Ammonites Were Not in Decline Prior to End-Cretaceous Extinction, New Study Suggests

A team of paleontologists from the United Kingdom and the United States has analyzed the fossil record of ammonites — marine mollusks often distinguished by their coiled shells — through the Late Cretaceous epoch (100.5 to 66 million years ago), characterized by some scientists as an interval of decline prior to their total extinction at the Cretaceous-Paleogene boundary. Their results show that instead of fizzling out ahead of their extinction, ammonoids were still going strong across the globe in the Late Cretaceous.

Ammonites basking under the Late Cretaceous Sun. Image credit: Callum Pursall.

Ammonoids flourished in Earth’s oceans for more than 350 million years until they died out during the same chance event that wiped out the dinosaurs 66 million years ago.
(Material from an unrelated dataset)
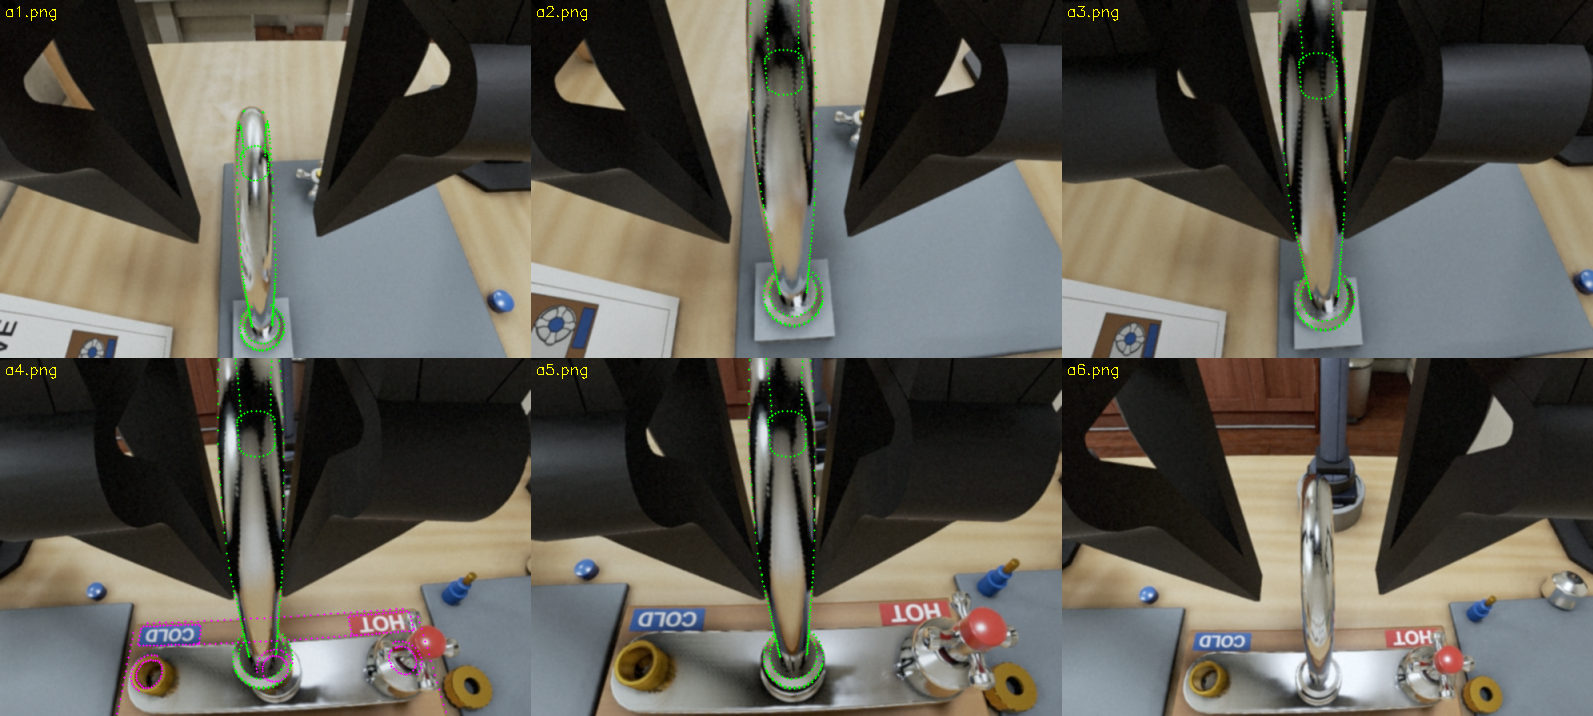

Some paleontologists have argued that their demise was inevitable and that the diversity of ammonites (the last major lineage of ammonoids) was decreasing long before they went extinct at the end of the Cretaceous period.

However, the new study shows that their fate was not set in stone; instead, the final chapter in ammonite evolutionary history is more complex.

“Understanding how and why biodiversity has changed through time is very challenging,” said Dr. Joseph Flannery-Sutherland, a paleontologist at the University of Birmingham and the University of Bristol.

“The fossil record tells us some of the story, but it is often an unreliable narrator.”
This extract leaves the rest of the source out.